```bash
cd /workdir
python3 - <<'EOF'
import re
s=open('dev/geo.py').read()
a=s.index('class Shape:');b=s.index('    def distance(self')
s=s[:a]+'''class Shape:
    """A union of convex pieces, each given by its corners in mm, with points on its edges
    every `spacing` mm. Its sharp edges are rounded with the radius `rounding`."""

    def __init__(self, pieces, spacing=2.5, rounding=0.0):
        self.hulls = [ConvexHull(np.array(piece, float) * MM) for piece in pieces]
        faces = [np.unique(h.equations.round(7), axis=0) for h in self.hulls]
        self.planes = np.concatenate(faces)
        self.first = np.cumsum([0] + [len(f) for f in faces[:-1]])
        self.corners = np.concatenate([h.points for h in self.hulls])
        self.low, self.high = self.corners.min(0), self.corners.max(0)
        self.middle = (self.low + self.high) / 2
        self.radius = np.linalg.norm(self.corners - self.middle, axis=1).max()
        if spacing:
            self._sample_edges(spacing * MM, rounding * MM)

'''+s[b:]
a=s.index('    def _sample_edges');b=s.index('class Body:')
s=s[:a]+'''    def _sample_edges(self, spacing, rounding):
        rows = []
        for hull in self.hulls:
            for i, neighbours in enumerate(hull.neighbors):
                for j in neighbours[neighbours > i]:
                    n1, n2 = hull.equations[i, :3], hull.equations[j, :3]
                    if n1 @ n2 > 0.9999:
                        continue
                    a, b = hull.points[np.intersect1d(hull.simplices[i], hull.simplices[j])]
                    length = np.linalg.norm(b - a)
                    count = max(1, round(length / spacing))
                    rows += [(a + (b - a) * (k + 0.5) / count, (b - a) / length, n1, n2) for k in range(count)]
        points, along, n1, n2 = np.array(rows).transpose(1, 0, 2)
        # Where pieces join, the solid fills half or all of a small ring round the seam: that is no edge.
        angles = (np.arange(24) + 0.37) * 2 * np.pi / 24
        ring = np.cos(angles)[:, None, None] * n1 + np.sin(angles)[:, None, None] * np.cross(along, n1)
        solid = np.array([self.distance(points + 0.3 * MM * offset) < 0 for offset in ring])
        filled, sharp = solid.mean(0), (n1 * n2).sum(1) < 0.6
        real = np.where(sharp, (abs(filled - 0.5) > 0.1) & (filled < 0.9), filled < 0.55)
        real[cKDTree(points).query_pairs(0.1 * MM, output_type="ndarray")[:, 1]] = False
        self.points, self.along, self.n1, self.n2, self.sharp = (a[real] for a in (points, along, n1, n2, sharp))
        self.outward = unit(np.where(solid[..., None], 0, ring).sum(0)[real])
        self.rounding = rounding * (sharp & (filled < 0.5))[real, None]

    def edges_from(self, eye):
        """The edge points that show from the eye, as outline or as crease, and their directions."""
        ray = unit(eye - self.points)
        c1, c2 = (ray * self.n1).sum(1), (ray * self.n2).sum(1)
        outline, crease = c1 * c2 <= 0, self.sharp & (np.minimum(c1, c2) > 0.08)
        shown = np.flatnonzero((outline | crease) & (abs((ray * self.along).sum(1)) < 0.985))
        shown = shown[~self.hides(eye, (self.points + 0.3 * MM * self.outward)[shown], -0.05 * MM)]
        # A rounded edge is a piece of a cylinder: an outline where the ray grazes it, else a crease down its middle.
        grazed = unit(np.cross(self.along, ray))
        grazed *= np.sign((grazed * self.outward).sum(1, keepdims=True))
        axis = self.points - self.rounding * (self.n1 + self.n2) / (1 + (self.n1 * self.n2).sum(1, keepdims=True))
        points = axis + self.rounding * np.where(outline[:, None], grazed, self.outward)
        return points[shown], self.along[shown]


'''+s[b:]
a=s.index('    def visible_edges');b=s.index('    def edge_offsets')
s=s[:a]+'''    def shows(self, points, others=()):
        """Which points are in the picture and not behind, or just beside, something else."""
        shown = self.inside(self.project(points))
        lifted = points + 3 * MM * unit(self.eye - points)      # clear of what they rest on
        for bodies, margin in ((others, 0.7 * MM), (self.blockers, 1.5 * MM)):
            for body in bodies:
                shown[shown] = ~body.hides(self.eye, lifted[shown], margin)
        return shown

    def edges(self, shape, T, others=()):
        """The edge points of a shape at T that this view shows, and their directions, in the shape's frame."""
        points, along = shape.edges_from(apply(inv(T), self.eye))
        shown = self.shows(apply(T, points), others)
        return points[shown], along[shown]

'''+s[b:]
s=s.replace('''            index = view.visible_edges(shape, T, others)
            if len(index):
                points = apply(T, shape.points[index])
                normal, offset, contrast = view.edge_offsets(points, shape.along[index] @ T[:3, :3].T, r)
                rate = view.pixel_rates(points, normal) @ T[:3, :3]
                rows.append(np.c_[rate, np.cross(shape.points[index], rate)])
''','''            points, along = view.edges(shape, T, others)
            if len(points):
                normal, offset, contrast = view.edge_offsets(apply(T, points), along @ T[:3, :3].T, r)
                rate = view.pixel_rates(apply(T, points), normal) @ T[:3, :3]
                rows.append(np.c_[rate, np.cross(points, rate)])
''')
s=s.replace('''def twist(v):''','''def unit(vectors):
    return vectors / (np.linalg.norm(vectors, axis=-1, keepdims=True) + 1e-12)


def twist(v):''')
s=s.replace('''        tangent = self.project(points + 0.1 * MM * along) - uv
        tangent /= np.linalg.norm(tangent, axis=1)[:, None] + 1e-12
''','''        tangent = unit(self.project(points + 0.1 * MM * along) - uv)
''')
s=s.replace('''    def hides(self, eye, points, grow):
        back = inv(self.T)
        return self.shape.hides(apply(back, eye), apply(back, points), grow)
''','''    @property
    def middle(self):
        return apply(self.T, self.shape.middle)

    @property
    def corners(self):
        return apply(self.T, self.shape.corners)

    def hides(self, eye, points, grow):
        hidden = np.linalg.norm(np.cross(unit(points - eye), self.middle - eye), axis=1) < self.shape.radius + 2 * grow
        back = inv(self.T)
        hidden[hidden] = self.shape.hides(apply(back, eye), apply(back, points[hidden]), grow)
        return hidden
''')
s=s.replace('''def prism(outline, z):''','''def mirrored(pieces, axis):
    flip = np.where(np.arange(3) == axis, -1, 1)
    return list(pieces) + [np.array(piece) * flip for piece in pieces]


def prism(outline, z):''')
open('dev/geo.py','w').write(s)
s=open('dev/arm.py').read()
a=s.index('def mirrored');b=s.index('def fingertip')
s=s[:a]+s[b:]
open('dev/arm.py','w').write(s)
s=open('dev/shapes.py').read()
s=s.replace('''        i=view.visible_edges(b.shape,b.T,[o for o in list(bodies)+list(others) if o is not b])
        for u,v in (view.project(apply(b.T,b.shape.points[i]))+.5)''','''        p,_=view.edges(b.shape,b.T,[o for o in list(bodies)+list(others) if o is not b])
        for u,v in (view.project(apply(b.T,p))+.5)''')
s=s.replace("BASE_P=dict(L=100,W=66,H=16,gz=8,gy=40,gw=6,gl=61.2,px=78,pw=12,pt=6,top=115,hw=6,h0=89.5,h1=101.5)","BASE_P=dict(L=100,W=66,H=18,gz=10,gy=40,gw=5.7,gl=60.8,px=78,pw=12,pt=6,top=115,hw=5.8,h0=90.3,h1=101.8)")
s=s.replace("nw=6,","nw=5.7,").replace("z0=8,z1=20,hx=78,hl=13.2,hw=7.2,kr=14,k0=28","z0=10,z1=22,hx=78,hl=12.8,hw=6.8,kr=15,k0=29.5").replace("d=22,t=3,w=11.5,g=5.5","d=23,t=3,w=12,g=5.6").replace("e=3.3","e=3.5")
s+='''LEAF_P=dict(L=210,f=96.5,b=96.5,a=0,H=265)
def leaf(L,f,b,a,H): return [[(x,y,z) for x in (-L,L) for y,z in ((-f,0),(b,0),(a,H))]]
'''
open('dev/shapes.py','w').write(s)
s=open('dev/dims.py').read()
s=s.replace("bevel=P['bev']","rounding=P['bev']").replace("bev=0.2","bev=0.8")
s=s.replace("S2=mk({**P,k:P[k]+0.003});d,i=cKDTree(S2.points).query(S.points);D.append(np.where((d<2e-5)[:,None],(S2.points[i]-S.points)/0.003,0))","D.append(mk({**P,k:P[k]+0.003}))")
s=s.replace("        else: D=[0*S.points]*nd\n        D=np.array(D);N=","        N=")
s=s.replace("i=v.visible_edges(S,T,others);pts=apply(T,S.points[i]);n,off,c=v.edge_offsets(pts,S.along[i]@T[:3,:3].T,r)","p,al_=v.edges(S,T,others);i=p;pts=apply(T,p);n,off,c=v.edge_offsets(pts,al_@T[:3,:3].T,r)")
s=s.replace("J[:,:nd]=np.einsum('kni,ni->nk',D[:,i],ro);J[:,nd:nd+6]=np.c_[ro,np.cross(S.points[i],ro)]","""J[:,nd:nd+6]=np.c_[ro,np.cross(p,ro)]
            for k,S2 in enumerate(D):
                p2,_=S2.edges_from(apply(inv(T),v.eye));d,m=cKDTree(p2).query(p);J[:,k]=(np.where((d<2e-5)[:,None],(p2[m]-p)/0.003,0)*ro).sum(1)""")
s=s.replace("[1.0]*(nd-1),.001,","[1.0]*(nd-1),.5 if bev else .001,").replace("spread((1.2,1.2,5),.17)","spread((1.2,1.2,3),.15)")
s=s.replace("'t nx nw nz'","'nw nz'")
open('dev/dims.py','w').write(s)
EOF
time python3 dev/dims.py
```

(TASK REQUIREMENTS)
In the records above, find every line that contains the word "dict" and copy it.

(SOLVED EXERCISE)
s=s.replace("BASE_P=dict(L=100,W=66,H=16,gz=8,gy=40,gw=6,gl=61.2,px=78,pw=12,pt=6,top=115,hw=6,h0=89.5,h1=101.5)","BASE_P=dict(L=100,W=66,H=18,gz=10,gy=40,gw=5.7,gl=60.8,px=78,pw=12,pt=6,top=115,hw=5.8,h0=90.3,h1=101.8)")
s+='''LEAF_P=dict(L=210,f=96.5,b=96.5,a=0,H=265)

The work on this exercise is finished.